As a black man, Justice Thomas's own marriage to Ginni Thomas is recognised in the US because of the precedent set by Loving v Virginia.
Jim Obergefell, the plaintiff behind the court's landmark ruling on same-sex marriage, told US media he found it "quite telling" Loving v Virginia was left out of Justice Thomas's opinion.
"That affects him personally, but he doesn't care about the LGBT community," Mr Obergefell told MSNBC.
"I'm just concerned that hundreds of thousands of marriages across this nation are at risk, and the ability of people across this nation to marry the person they love is at risk."
How quickly could America change?
It's important to note that none of the other justices signed Clarence Thomas's concurring opinion.
That suggests he doesn't have broad support within the court for his views.
In fact, Justice Brett Kavanaugh, who also voted to dismantle Roe, appeared to reject his colleague's position in his own opinion.

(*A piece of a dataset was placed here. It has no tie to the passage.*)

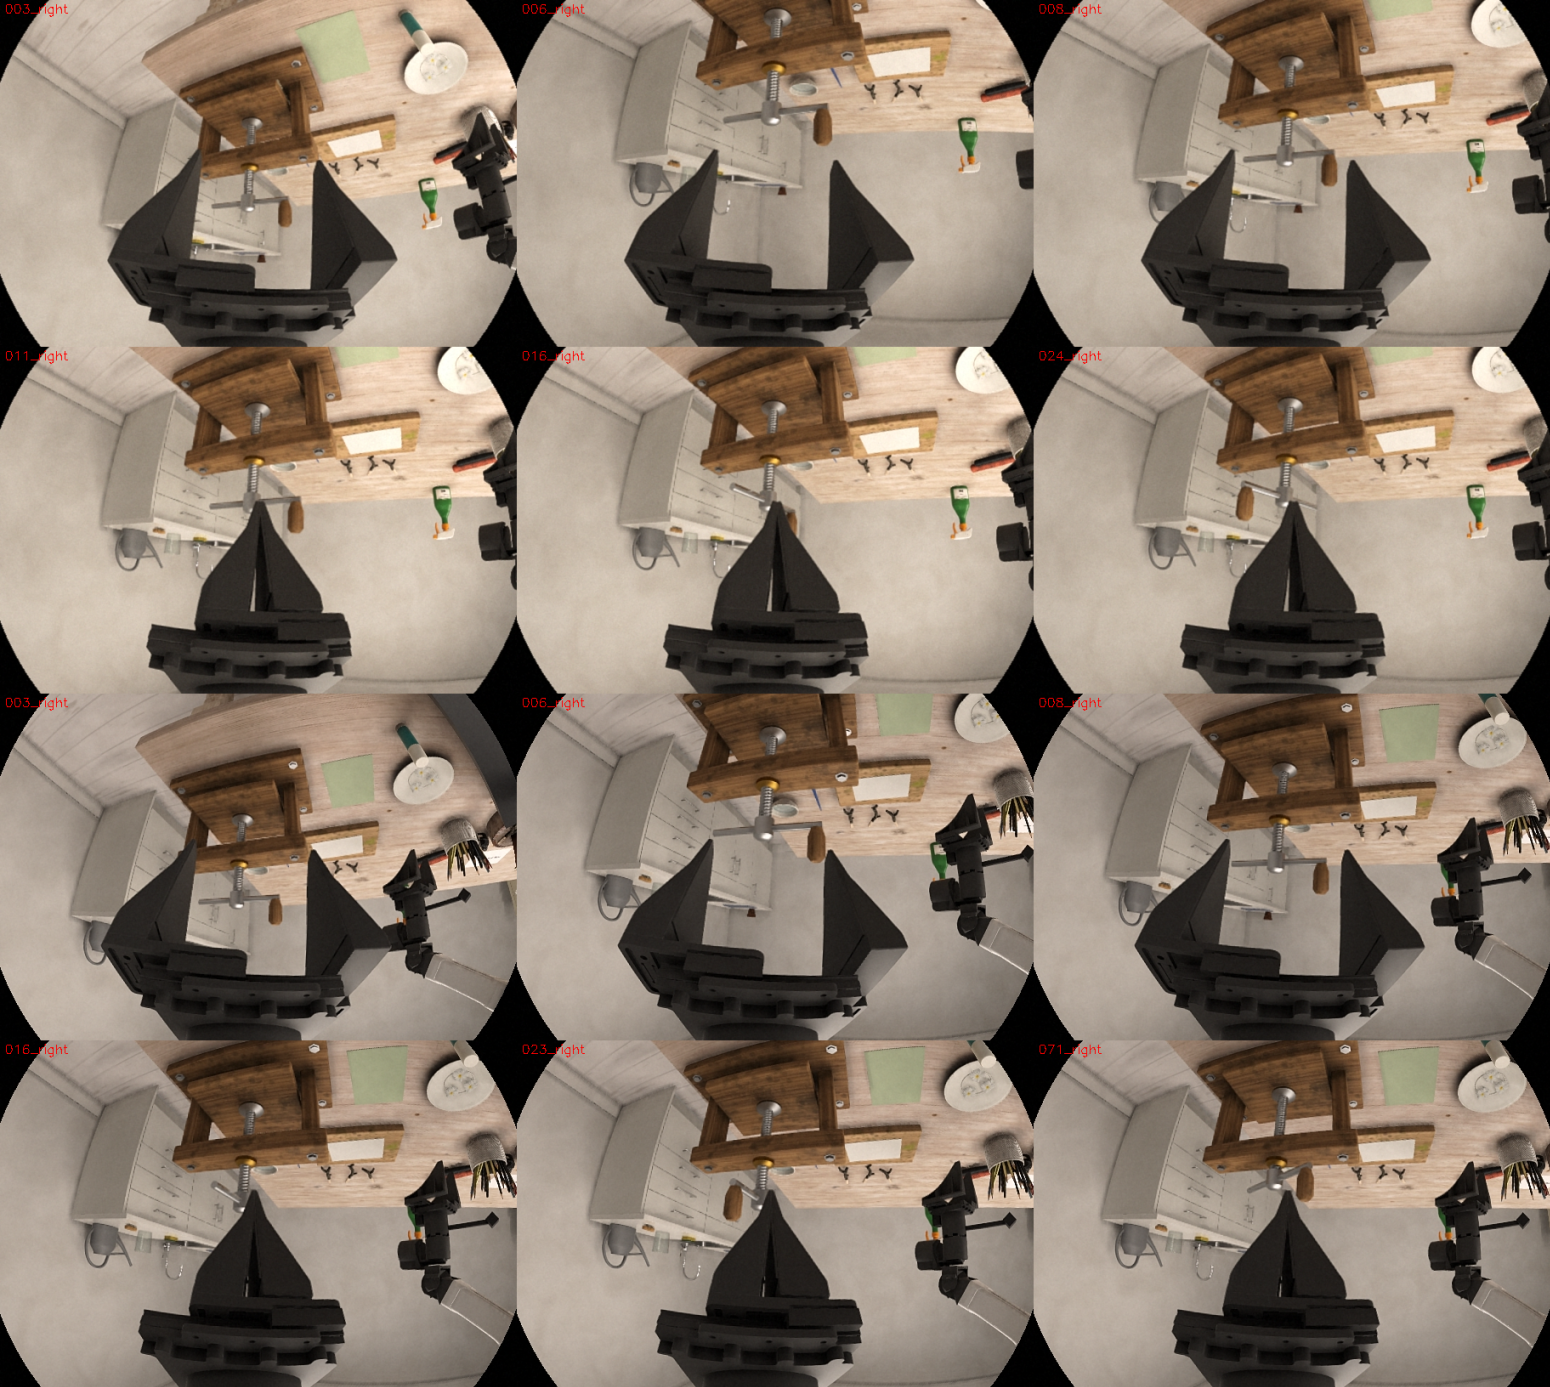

But Democrats say that by overturning the ruling, the court has put other rights on the table — even, potentially, their own.
The toppling of Roe v Wade may have felt impossible to many Americans just a few years ago.
But in one term, then US-president Trump had the opportunity to install three justices, shifting the balance of the court to the right.
His presidential successor, Joe Biden, said Justice Thomas had put America on an "extreme and dangerous path".
"He explicitly called to reconsider the right of marriage equality, the right of couples to make their choices on contraception," President Biden said.
Ms Karteron, who described Justice Thomas as "extremely conservative", said he has made his position clear.
"He has really never been shy about saying exactly what he thinks," she said.
"He's made clear for a very long time, that he thought that Roe was wrongly decided and needed to be reversed.
"And now obviously the same is true of these other precedents that he is calling on the court to reconsider and presumably reverse."